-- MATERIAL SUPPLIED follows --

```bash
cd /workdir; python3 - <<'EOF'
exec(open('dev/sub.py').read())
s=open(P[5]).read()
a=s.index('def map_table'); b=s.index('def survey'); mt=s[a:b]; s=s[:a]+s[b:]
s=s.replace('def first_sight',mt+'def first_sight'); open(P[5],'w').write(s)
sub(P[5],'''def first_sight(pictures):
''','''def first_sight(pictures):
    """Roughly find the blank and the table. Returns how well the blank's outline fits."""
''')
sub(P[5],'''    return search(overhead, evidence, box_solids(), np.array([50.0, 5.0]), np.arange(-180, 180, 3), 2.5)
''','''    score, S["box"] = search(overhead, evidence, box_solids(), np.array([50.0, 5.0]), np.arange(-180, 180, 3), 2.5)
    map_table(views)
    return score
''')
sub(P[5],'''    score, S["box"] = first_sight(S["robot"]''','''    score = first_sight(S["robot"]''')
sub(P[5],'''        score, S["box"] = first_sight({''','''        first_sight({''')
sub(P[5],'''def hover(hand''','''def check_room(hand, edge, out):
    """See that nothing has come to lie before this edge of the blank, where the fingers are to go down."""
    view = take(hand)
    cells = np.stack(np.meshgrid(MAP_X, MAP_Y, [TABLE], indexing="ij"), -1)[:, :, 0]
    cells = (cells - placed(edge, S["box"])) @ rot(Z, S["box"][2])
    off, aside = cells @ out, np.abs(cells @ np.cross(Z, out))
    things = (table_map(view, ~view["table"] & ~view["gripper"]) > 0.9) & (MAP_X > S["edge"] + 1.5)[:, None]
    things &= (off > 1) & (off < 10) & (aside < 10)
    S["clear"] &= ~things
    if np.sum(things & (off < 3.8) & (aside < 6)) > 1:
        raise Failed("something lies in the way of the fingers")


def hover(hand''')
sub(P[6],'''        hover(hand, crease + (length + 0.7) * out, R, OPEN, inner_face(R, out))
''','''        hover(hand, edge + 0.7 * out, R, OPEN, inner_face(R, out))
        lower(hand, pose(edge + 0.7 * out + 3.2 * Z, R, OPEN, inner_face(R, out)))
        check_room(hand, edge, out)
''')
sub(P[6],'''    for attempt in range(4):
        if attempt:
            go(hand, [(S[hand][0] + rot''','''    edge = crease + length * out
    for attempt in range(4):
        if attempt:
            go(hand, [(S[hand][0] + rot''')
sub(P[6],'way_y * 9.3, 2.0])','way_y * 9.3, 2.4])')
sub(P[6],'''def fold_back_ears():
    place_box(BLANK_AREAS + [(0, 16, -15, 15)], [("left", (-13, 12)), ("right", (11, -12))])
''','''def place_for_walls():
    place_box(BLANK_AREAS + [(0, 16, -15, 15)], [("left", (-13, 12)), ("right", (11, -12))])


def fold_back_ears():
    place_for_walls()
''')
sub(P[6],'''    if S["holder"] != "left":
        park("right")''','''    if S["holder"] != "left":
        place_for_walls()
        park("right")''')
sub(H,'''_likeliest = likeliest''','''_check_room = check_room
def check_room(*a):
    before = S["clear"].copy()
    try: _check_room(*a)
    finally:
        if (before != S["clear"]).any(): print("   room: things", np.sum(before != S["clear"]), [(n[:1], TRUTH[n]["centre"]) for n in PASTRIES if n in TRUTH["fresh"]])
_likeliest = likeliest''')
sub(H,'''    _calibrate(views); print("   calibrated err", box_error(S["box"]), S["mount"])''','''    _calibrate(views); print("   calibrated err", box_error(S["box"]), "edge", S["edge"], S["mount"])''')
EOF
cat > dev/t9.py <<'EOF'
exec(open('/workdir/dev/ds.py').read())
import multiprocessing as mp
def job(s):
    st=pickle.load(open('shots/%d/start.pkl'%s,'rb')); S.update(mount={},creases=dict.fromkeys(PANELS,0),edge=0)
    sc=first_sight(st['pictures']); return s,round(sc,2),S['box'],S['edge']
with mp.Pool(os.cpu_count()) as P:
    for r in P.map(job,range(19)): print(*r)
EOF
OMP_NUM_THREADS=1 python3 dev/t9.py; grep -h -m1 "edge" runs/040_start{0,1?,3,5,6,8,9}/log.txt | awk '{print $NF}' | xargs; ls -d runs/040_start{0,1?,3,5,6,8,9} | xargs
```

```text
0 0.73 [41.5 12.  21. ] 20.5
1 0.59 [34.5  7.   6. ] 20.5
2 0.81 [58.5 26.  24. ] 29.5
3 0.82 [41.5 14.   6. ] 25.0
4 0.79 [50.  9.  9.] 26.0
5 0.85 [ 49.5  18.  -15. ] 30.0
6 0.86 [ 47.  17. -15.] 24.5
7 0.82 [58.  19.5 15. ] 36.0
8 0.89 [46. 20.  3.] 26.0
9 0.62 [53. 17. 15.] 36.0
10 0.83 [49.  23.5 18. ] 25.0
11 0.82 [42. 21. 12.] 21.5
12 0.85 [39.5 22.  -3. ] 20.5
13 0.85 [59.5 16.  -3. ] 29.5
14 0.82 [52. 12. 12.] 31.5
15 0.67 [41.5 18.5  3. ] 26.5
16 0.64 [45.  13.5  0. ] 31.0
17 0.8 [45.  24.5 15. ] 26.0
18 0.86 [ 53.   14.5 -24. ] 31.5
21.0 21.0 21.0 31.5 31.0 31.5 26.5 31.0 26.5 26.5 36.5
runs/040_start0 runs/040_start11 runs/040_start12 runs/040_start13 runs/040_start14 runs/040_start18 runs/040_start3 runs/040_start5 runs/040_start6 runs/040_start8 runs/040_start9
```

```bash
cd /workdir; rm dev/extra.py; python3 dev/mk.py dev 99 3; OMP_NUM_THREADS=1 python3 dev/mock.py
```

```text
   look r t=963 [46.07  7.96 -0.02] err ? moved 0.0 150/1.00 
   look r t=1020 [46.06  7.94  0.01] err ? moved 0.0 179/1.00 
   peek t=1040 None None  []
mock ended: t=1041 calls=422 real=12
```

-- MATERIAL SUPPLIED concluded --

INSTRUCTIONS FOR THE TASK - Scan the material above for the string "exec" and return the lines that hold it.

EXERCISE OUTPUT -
exec(open('dev/sub.py').read())
exec(open('/workdir/dev/ds.py').read())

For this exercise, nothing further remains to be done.